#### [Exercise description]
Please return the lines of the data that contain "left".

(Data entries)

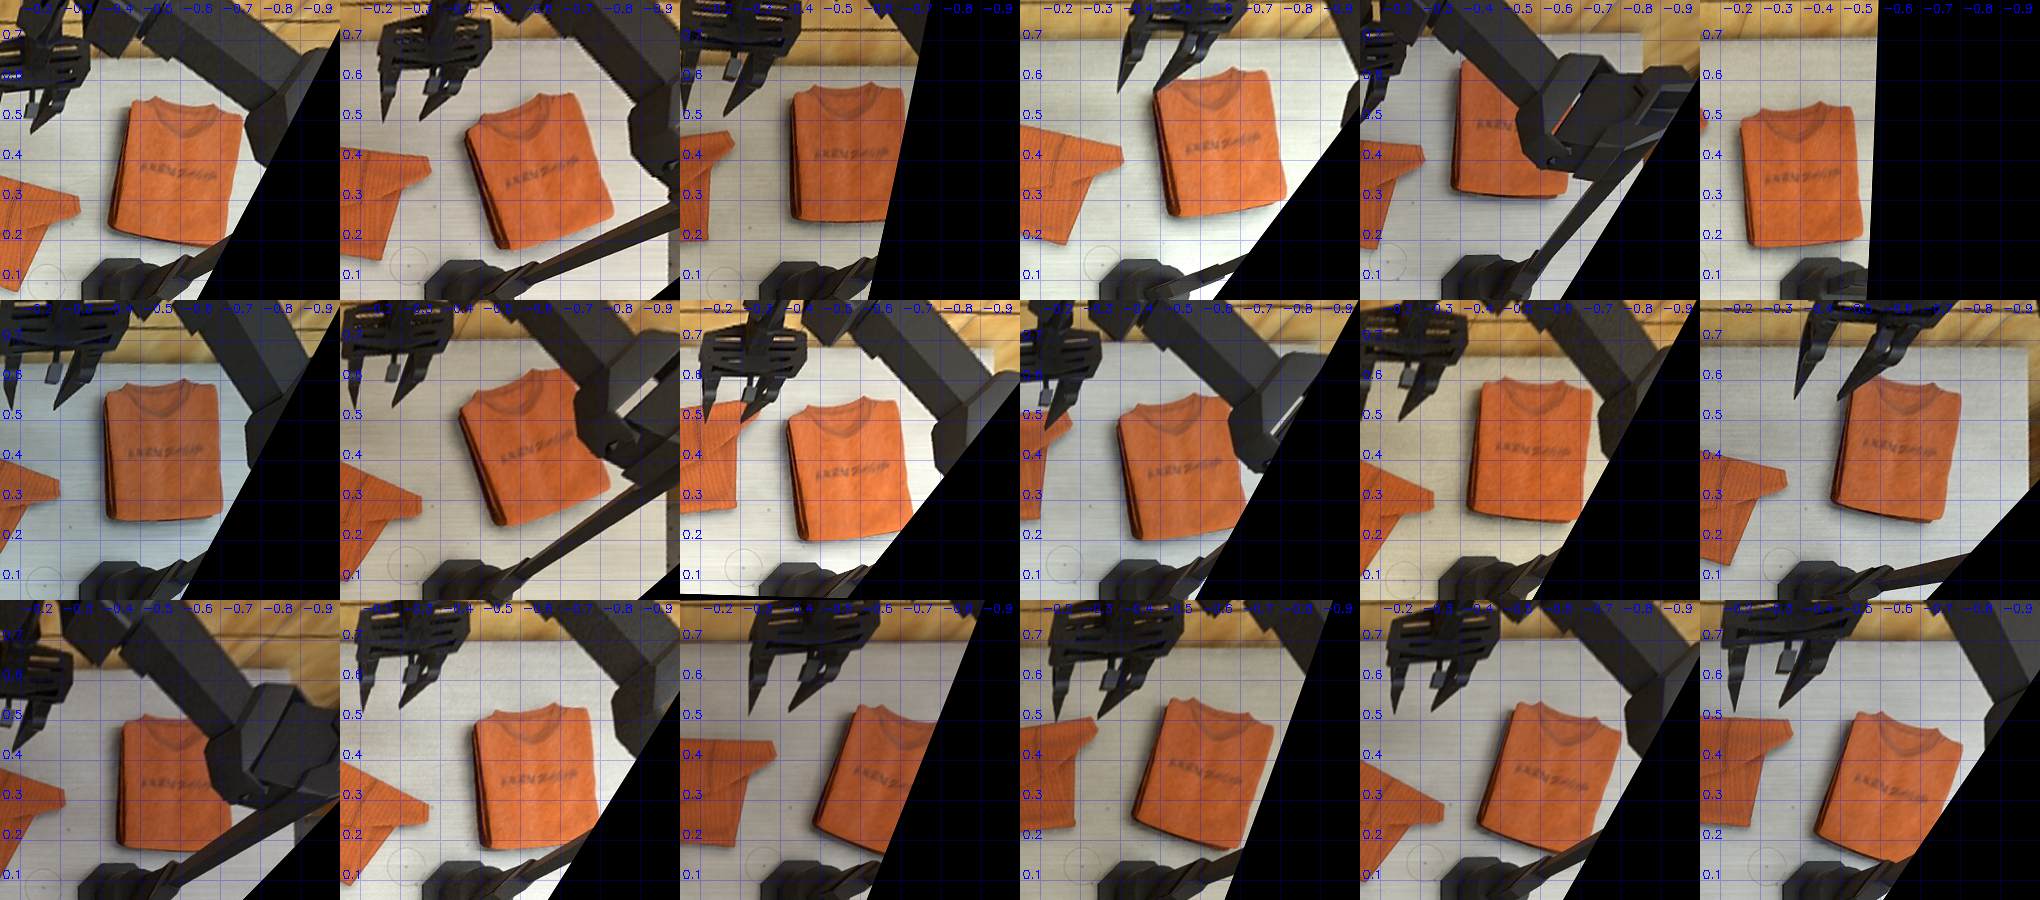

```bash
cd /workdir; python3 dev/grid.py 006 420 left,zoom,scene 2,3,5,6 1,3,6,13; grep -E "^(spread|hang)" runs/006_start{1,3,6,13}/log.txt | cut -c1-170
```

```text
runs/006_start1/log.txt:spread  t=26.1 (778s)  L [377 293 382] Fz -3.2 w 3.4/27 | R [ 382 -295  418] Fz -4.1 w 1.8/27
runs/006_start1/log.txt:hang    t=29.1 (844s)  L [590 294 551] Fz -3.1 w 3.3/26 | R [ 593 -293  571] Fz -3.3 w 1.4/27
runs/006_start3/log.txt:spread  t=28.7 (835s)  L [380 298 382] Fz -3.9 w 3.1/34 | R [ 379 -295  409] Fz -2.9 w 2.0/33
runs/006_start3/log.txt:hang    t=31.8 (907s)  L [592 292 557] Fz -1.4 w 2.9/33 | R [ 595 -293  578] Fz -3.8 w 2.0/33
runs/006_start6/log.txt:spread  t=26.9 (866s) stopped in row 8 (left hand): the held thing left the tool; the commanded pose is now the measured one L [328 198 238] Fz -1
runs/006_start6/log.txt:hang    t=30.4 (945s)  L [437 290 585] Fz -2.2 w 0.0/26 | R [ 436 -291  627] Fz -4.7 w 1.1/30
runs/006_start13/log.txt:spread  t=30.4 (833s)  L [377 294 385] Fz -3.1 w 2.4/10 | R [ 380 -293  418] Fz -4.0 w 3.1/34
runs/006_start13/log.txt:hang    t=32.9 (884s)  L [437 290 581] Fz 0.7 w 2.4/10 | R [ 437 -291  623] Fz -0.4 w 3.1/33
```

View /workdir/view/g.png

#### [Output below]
cd /workdir; python3 dev/grid.py 006 420 left,zoom,scene 2,3,5,6 1,3,6,13; grep -E "^(spread|hang)" runs/006_start{1,3,6,13}/log.txt | cut -c1-170
runs/006_start6/log.txt:spread  t=26.9 (866s) stopped in row 8 (left hand): the held thing left the tool; the commanded pose is now the measured one L [328 198 238] Fz -1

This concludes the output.